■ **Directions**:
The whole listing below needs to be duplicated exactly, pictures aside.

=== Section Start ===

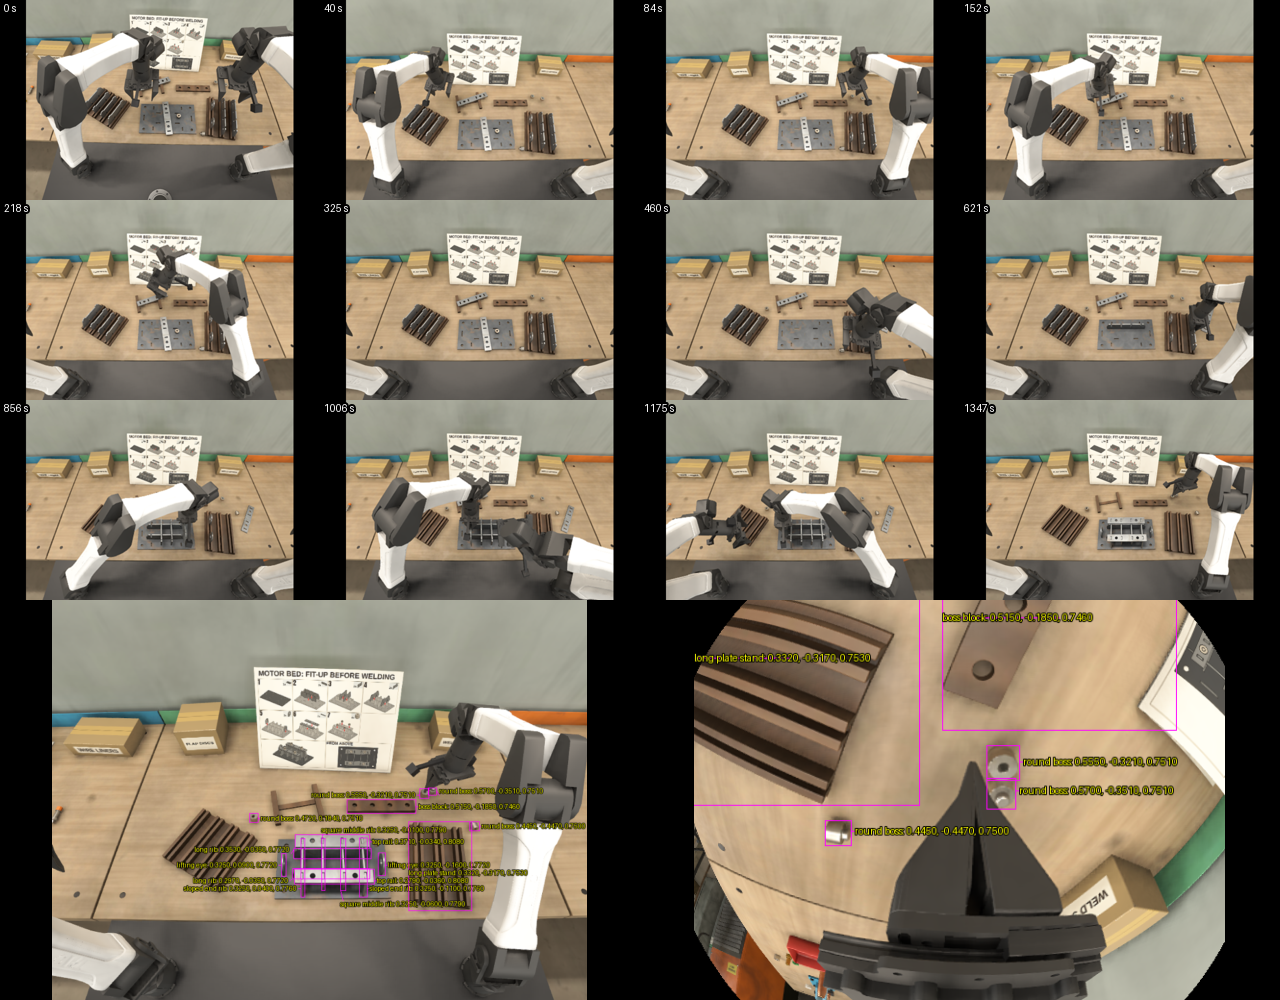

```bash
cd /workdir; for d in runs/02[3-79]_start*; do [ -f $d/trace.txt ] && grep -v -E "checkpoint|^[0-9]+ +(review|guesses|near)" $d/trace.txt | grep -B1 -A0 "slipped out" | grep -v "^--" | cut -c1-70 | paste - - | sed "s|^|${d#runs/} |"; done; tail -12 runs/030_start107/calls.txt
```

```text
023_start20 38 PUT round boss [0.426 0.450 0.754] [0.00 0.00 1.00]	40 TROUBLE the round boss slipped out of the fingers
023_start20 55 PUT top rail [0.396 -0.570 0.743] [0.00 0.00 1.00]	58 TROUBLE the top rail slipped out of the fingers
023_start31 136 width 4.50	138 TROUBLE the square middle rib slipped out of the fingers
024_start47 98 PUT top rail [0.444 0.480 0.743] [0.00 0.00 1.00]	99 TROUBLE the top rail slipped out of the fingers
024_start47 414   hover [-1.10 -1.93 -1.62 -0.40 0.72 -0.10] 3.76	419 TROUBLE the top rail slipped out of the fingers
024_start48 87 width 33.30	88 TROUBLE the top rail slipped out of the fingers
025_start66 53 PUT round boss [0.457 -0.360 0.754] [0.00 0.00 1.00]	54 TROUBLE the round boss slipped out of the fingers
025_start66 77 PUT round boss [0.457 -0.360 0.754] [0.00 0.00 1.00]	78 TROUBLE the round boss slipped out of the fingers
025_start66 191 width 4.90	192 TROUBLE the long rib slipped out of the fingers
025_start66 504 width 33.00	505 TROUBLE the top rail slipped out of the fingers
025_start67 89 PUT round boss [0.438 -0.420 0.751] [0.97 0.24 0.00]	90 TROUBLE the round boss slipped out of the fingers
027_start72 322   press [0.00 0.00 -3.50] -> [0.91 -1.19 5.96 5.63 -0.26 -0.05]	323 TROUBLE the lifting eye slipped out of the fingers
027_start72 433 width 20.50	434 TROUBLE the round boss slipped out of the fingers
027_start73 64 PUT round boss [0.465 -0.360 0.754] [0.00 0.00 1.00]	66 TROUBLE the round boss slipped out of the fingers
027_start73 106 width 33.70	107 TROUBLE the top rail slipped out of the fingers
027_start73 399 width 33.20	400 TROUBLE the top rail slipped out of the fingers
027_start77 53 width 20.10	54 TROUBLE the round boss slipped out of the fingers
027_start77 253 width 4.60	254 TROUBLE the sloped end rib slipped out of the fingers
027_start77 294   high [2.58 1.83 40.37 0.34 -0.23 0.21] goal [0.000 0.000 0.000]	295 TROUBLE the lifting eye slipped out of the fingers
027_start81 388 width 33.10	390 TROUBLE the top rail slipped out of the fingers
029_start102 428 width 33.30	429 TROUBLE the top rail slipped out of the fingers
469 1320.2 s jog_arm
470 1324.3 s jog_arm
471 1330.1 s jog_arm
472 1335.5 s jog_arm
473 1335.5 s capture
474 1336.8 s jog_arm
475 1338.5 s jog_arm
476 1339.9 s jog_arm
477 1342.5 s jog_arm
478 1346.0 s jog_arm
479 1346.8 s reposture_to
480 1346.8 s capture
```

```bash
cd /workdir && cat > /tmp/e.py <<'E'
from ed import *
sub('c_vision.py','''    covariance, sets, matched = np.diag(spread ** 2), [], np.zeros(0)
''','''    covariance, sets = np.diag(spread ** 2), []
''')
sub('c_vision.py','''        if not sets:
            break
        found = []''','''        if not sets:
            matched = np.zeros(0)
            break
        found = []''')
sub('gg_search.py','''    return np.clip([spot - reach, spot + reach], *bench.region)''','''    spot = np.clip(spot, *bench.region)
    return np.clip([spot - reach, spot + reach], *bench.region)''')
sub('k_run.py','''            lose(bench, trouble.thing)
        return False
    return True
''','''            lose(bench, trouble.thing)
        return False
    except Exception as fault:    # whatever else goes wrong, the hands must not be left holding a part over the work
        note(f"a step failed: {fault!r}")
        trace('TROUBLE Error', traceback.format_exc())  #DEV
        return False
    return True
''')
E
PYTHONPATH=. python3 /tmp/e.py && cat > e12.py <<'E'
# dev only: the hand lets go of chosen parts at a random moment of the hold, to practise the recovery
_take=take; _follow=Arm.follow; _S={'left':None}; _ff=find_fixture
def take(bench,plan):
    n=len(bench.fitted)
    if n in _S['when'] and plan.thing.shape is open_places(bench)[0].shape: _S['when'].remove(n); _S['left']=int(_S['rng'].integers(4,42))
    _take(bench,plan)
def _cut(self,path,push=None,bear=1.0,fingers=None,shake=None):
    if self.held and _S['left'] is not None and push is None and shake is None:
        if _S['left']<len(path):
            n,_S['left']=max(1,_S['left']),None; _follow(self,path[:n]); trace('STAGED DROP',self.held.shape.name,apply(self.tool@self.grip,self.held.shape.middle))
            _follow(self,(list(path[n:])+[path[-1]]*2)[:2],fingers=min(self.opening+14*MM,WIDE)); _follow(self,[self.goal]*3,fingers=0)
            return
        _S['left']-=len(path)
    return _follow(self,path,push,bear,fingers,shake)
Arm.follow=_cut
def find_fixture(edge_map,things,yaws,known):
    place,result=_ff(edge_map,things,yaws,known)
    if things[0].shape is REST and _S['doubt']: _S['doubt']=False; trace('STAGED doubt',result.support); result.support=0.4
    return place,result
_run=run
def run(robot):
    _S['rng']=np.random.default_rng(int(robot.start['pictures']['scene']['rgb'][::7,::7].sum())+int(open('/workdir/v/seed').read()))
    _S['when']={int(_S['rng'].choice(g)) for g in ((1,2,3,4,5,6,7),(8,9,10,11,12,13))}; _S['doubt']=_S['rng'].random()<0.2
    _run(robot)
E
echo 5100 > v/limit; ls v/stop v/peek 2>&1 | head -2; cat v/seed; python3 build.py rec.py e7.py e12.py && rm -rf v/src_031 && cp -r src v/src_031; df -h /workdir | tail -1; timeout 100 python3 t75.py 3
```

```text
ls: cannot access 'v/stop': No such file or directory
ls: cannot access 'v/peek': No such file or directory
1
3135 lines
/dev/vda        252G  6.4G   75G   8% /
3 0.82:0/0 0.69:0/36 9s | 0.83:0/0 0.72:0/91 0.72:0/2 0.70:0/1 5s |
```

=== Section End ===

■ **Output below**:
```bash
cd /workdir; for d in runs/02[3-79]_start*; do [ -f $d/trace.txt ] && grep -v -E "checkpoint|^[0-9]+ +(review|guesses|near)" $d/trace.txt | grep -B1 -A0 "slipped out" | grep -v "^--" | cut -c1-70 | paste - - | sed "s|^|${d#runs/} |"; done; tail -12 runs/030_start107/calls.txt
```

```text
023_start20 38 PUT round boss [0.426 0.450 0.754] [0.00 0.00 1.00]	40 TROUBLE the round boss slipped out of the fingers
023_start20 55 PUT top rail [0.396 -0.570 0.743] [0.00 0.00 1.00]	58 TROUBLE the top rail slipped out of the fingers
023_start31 136 width 4.50	138 TROUBLE the square middle rib slipped out of the fingers
024_start47 98 PUT top rail [0.444 0.480 0.743] [0.00 0.00 1.00]	99 TROUBLE the top rail slipped out of the fingers
024_start47 414   hover [-1.10 -1.93 -1.62 -0.40 0.72 -0.10] 3.76	419 TROUBLE the top rail slipped out of the fingers
024_start48 87 width 33.30	88 TROUBLE the top rail slipped out of the fingers
025_start66 53 PUT round boss [0.457 -0.360 0.754] [0.00 0.00 1.00]	54 TROUBLE the round boss slipped out of the fingers
025_start66 77 PUT round boss [0.457 -0.360 0.754] [0.00 0.00 1.00]	78 TROUBLE the round boss slipped out of the fingers
025_start66 191 width 4.90	192 TROUBLE the long rib slipped out of the fingers
025_start66 504 width 33.00	505 TROUBLE the top rail slipped out of the fingers
025_start67 89 PUT round boss [0.438 -0.420 0.751] [0.97 0.24 0.00]	90 TROUBLE the round boss slipped out of the fingers
027_start72 322   press [0.00 0.00 -3.50] -> [0.91 -1.19 5.96 5.63 -0.26 -0.05]	323 TROUBLE the lifting eye slipped out of the fingers
027_start72 433 width 20.50	434 TROUBLE the round boss slipped out of the fingers
027_start73 64 PUT round boss [0.465 -0.360 0.754] [0.00 0.00 1.00]	66 TROUBLE the round boss slipped out of the fingers
027_start73 106 width 33.70	107 TROUBLE the top rail slipped out of the fingers
027_start73 399 width 33.20	400 TROUBLE the top rail slipped out of the fingers
027_start77 53 width 20.10	54 TROUBLE the round boss slipped out of the fingers
027_start77 253 width 4.60	254 TROUBLE the sloped end rib slipped out of the fingers
027_start77 294   high [2.58 1.83 40.37 0.34 -0.23 0.21] goal [0.000 0.000 0.000]	295 TROUBLE the lifting eye slipped out of the fingers
027_start81 388 width 33.10	390 TROUBLE the top rail slipped out of the fingers
029_start102 428 width 33.30	429 TROUBLE the top rail slipped out of the fingers
469 1320.2 s jog_arm
470 1324.3 s jog_arm
471 1330.1 s jog_arm
472 1335.5 s jog_arm
473 1335.5 s capture
474 1336.8 s jog_arm
475 1338.5 s jog_arm
476 1339.9 s jog_arm
477 1342.5 s jog_arm
478 1346.0 s jog_arm
479 1346.8 s reposture_to
480 1346.8 s capture
```

```bash
cd /workdir && cat > /tmp/e.py <<'E'
from ed import *
sub('c_vision.py','''    covariance, sets, matched = np.diag(spread ** 2), [], np.zeros(0)
''','''    covariance, sets = np.diag(spread ** 2), []
''')
sub('c_vision.py','''        if not sets:
            break
        found = []''','''        if not sets:
            matched = np.zeros(0)
            break
        found = []''')
sub('gg_search.py','''    return np.clip([spot - reach, spot + reach], *bench.region)''','''    spot = np.clip(spot, *bench.region)
    return np.clip([spot - reach, spot + reach], *bench.region)''')
sub('k_run.py','''            lose(bench, trouble.thing)
        return False
    return True
''','''            lose(bench, trouble.thing)
        return False
    except Exception as fault:    # whatever else goes wrong, the hands must not be left holding a part over the work
        note(f"a step failed: {fault!r}")
        trace('TROUBLE Error', traceback.format_exc())  #DEV
        return False
    return True
''')
E
PYTHONPATH=. python3 /tmp/e.py && cat > e12.py <<'E'
# dev only: the hand lets go of chosen parts at a random moment of the hold, to practise the recovery
_take=take; _follow=Arm.follow; _S={'left':None}; _ff=find_fixture
def take(bench,plan):
    n=len(bench.fitted)
    if n in _S['when'] and plan.thing.shape is open_places(bench)[0].shape: _S['when'].remove(n); _S['left']=int(_S['rng'].integers(4,42))
    _take(bench,plan)
def _cut(self,path,push=None,bear=1.0,fingers=None,shake=None):
    if self.held and _S['left'] is not None and push is None and shake is None:
        if _S['left']<len(path):
            n,_S['left']=max(1,_S['left']),None; _follow(self,path[:n]); trace('STAGED DROP',self.held.shape.name,apply(self.tool@self.grip,self.held.shape.middle))
            _follow(self,(list(path[n:])+[path[-1]]*2)[:2],fingers=min(self.opening+14*MM,WIDE)); _follow(self,[self.goal]*3,fingers=0)
            return
        _S['left']-=len(path)
    return _follow(self,path,push,bear,fingers,shake)
Arm.follow=_cut
def find_fixture(edge_map,things,yaws,known):
    place,result=_ff(edge_map,things,yaws,known)
    if things[0].shape is REST and _S['doubt']: _S['doubt']=False; trace('STAGED doubt',result.support); result.support=0.4
    return place,result
_run=run
def run(robot):
    _S['rng']=np.random.default_rng(int(robot.start['pictures']['scene']['rgb'][::7,::7].sum())+int(open('/workdir/v/seed').read()))
    _S['when']={int(_S['rng'].choice(g)) for g in ((1,2,3,4,5,6,7),(8,9,10,11,12,13))}; _S['doubt']=_S['rng'].random()<0.2
    _run(robot)
E
echo 5100 > v/limit; ls v/stop v/peek 2>&1 | head -2; cat v/seed; python3 build.py rec.py e7.py e12.py && rm -rf v/src_031 && cp -r src v/src_031; df -h /workdir | tail -1; timeout 100 python3 t75.py 3
```

```text
ls: cannot access 'v/stop': No such file or directory
ls: cannot access 'v/peek': No such file or directory
1
3135 lines
/dev/vda        252G  6.4G   75G   8% /
3 0.82:0/0 0.69:0/36 9s | 0.83:0/0 0.72:0/91 0.72:0/2 0.70:0/1 5s |
```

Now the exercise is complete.